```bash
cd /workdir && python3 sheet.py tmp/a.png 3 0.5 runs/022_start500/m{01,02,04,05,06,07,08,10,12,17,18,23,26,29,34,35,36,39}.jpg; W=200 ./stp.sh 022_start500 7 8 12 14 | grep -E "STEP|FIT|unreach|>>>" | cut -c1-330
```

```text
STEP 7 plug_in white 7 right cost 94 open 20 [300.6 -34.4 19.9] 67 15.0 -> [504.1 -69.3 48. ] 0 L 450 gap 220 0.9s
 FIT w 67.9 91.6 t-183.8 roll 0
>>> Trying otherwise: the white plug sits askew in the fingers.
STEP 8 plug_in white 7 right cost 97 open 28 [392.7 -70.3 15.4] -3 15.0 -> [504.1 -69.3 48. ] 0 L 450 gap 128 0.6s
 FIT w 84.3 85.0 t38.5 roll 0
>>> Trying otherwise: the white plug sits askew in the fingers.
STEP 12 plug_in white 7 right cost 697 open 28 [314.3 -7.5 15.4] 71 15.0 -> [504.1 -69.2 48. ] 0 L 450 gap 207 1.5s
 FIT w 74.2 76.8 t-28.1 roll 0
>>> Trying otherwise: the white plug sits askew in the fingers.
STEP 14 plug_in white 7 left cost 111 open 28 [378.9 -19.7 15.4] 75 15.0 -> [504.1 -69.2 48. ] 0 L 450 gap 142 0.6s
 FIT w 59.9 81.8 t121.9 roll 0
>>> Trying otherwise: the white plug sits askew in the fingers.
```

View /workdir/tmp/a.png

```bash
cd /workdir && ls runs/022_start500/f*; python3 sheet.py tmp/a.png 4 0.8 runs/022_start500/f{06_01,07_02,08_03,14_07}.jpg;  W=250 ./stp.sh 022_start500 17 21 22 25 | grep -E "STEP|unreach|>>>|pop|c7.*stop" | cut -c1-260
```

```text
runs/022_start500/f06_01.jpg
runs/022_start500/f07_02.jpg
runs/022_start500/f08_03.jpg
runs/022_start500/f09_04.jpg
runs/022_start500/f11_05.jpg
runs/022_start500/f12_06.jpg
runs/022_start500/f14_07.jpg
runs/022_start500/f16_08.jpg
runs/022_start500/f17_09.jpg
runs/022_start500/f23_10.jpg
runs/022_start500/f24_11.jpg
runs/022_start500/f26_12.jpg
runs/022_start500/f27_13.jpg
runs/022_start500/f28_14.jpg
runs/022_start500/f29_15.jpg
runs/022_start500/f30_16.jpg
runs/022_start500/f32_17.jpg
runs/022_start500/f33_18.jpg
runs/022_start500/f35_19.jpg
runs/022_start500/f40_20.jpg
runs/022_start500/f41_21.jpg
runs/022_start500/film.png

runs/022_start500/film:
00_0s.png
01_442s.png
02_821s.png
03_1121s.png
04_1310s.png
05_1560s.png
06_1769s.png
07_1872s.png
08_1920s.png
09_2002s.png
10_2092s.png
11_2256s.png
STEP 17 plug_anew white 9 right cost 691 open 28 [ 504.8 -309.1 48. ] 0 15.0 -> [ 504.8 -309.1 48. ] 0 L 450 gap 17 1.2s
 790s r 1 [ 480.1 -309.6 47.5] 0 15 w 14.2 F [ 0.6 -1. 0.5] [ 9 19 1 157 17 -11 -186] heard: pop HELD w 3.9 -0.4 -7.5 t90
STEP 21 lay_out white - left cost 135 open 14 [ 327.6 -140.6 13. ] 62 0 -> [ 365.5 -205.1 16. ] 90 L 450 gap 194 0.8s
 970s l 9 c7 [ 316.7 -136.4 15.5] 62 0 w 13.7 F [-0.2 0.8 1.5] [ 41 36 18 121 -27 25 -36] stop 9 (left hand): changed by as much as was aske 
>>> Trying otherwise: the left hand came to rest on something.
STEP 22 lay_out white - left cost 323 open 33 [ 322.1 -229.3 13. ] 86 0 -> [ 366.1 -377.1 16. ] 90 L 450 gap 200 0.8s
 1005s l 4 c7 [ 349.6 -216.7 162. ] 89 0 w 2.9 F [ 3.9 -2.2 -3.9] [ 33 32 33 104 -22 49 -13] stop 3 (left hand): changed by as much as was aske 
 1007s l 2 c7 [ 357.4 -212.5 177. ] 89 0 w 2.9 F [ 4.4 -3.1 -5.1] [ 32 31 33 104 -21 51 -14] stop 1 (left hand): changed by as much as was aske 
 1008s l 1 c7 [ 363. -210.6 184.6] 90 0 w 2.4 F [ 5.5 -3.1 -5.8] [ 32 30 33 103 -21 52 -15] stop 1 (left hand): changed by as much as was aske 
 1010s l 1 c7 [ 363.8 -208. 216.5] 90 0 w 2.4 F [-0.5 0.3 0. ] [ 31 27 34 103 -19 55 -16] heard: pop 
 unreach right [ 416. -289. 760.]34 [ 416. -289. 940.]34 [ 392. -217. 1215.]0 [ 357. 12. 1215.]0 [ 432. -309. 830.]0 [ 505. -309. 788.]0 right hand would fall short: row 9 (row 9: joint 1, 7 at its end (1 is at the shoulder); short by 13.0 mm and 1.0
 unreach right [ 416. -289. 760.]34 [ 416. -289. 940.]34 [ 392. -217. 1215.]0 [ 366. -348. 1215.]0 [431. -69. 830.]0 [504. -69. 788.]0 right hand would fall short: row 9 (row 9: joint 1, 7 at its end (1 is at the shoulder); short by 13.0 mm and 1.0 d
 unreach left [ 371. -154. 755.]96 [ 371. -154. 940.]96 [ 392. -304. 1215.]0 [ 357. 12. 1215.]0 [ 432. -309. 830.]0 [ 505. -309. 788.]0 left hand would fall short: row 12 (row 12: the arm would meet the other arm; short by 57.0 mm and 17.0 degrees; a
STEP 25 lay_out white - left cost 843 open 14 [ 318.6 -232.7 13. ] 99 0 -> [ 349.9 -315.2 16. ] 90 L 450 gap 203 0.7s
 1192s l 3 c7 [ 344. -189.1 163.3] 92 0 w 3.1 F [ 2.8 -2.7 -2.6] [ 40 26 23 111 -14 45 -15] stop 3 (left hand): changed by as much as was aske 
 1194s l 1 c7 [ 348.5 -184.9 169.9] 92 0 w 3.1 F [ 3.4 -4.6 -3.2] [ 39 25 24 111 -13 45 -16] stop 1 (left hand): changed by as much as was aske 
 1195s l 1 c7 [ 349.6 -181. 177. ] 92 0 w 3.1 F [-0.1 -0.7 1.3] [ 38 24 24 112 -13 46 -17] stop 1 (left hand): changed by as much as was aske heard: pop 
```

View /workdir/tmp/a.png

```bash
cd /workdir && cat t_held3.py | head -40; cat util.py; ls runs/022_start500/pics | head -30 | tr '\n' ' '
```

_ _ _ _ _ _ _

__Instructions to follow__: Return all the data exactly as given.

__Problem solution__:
```bash
cd /workdir && python3 sheet.py tmp/a.png 3 0.5 runs/022_start500/m{01,02,04,05,06,07,08,10,12,17,18,23,26,29,34,35,36,39}.jpg; W=200 ./stp.sh 022_start500 7 8 12 14 | grep -E "STEP|FIT|unreach|>>>" | cut -c1-330
```

```text
STEP 7 plug_in white 7 right cost 94 open 20 [300.6 -34.4 19.9] 67 15.0 -> [504.1 -69.3 48. ] 0 L 450 gap 220 0.9s
 FIT w 67.9 91.6 t-183.8 roll 0
>>> Trying otherwise: the white plug sits askew in the fingers.
STEP 8 plug_in white 7 right cost 97 open 28 [392.7 -70.3 15.4] -3 15.0 -> [504.1 -69.3 48. ] 0 L 450 gap 128 0.6s
 FIT w 84.3 85.0 t38.5 roll 0
>>> Trying otherwise: the white plug sits askew in the fingers.
STEP 12 plug_in white 7 right cost 697 open 28 [314.3 -7.5 15.4] 71 15.0 -> [504.1 -69.2 48. ] 0 L 450 gap 207 1.5s
 FIT w 74.2 76.8 t-28.1 roll 0
>>> Trying otherwise: the white plug sits askew in the fingers.
STEP 14 plug_in white 7 left cost 111 open 28 [378.9 -19.7 15.4] 75 15.0 -> [504.1 -69.2 48. ] 0 L 450 gap 142 0.6s
 FIT w 59.9 81.8 t121.9 roll 0
>>> Trying otherwise: the white plug sits askew in the fingers.
```

View /workdir/tmp/a.png

```bash
cd /workdir && ls runs/022_start500/f*; python3 sheet.py tmp/a.png 4 0.8 runs/022_start500/f{06_01,07_02,08_03,14_07}.jpg;  W=250 ./stp.sh 022_start500 17 21 22 25 | grep -E "STEP|unreach|>>>|pop|c7.*stop" | cut -c1-260
```

```text
runs/022_start500/f06_01.jpg
runs/022_start500/f07_02.jpg
runs/022_start500/f08_03.jpg
runs/022_start500/f09_04.jpg
runs/022_start500/f11_05.jpg
runs/022_start500/f12_06.jpg
runs/022_start500/f14_07.jpg
runs/022_start500/f16_08.jpg
runs/022_start500/f17_09.jpg
runs/022_start500/f23_10.jpg
runs/022_start500/f24_11.jpg
runs/022_start500/f26_12.jpg
runs/022_start500/f27_13.jpg
runs/022_start500/f28_14.jpg
runs/022_start500/f29_15.jpg
runs/022_start500/f30_16.jpg
runs/022_start500/f32_17.jpg
runs/022_start500/f33_18.jpg
runs/022_start500/f35_19.jpg
runs/022_start500/f40_20.jpg
runs/022_start500/f41_21.jpg
runs/022_start500/film.png

runs/022_start500/film:
00_0s.png
01_442s.png
02_821s.png
03_1121s.png
04_1310s.png
05_1560s.png
06_1769s.png
07_1872s.png
08_1920s.png
09_2002s.png
10_2092s.png
11_2256s.png
STEP 17 plug_anew white 9 right cost 691 open 28 [ 504.8 -309.1 48. ] 0 15.0 -> [ 504.8 -309.1 48. ] 0 L 450 gap 17 1.2s
 790s r 1 [ 480.1 -309.6 47.5] 0 15 w 14.2 F [ 0.6 -1. 0.5] [ 9 19 1 157 17 -11 -186] heard: pop HELD w 3.9 -0.4 -7.5 t90
STEP 21 lay_out white - left cost 135 open 14 [ 327.6 -140.6 13. ] 62 0 -> [ 365.5 -205.1 16. ] 90 L 450 gap 194 0.8s
 970s l 9 c7 [ 316.7 -136.4 15.5] 62 0 w 13.7 F [-0.2 0.8 1.5] [ 41 36 18 121 -27 25 -36] stop 9 (left hand): changed by as much as was aske 
>>> Trying otherwise: the left hand came to rest on something.
STEP 22 lay_out white - left cost 323 open 33 [ 322.1 -229.3 13. ] 86 0 -> [ 366.1 -377.1 16. ] 90 L 450 gap 200 0.8s
 1005s l 4 c7 [ 349.6 -216.7 162. ] 89 0 w 2.9 F [ 3.9 -2.2 -3.9] [ 33 32 33 104 -22 49 -13] stop 3 (left hand): changed by as much as was aske 
 1007s l 2 c7 [ 357.4 -212.5 177. ] 89 0 w 2.9 F [ 4.4 -3.1 -5.1] [ 32 31 33 104 -21 51 -14] stop 1 (left hand): changed by as much as was aske 
 1008s l 1 c7 [ 363. -210.6 184.6] 90 0 w 2.4 F [ 5.5 -3.1 -5.8] [ 32 30 33 103 -21 52 -15] stop 1 (left hand): changed by as much as was aske 
 1010s l 1 c7 [ 363.8 -208. 216.5] 90 0 w 2.4 F [-0.5 0.3 0. ] [ 31 27 34 103 -19 55 -16] heard: pop 
 unreach right [ 416. -289. 760.]34 [ 416. -289. 940.]34 [ 392. -217. 1215.]0 [ 357. 12. 1215.]0 [ 432. -309. 830.]0 [ 505. -309. 788.]0 right hand would fall short: row 9 (row 9: joint 1, 7 at its end (1 is at the shoulder); short by 13.0 mm and 1.0
 unreach right [ 416. -289. 760.]34 [ 416. -289. 940.]34 [ 392. -217. 1215.]0 [ 366. -348. 1215.]0 [431. -69. 830.]0 [504. -69. 788.]0 right hand would fall short: row 9 (row 9: joint 1, 7 at its end (1 is at the shoulder); short by 13.0 mm and 1.0 d
 unreach left [ 371. -154. 755.]96 [ 371. -154. 940.]96 [ 392. -304. 1215.]0 [ 357. 12. 1215.]0 [ 432. -309. 830.]0 [ 505. -309. 788.]0 left hand would fall short: row 12 (row 12: the arm would meet the other arm; short by 57.0 mm and 17.0 degrees; a
STEP 25 lay_out white - left cost 843 open 14 [ 318.6 -232.7 13. ] 99 0 -> [ 349.9 -315.2 16. ] 90 L 450 gap 203 0.7s
 1192s l 3 c7 [ 344. -189.1 163.3] 92 0 w 3.1 F [ 2.8 -2.7 -2.6] [ 40 26 23 111 -14 45 -15] stop 3 (left hand): changed by as much as was aske 
 1194s l 1 c7 [ 348.5 -184.9 169.9] 92 0 w 3.1 F [ 3.4 -4.6 -3.2] [ 39 25 24 111 -13 45 -16] stop 1 (left hand): changed by as much as was aske 
 1195s l 1 c7 [ 349.6 -181. 177. ] 92 0 w 3.1 F [-0.1 -0.7 1.3] [ 38 24 24 112 -13 46 -17] stop 1 (left hand): changed by as much as was aske heard: pop 
```

View /workdir/tmp/a.png

```bash
cd /workdir && cat t_held3.py | head -40; cat util.py; ls runs/022_start500/pics | head -30 | tr '\n' ' '
```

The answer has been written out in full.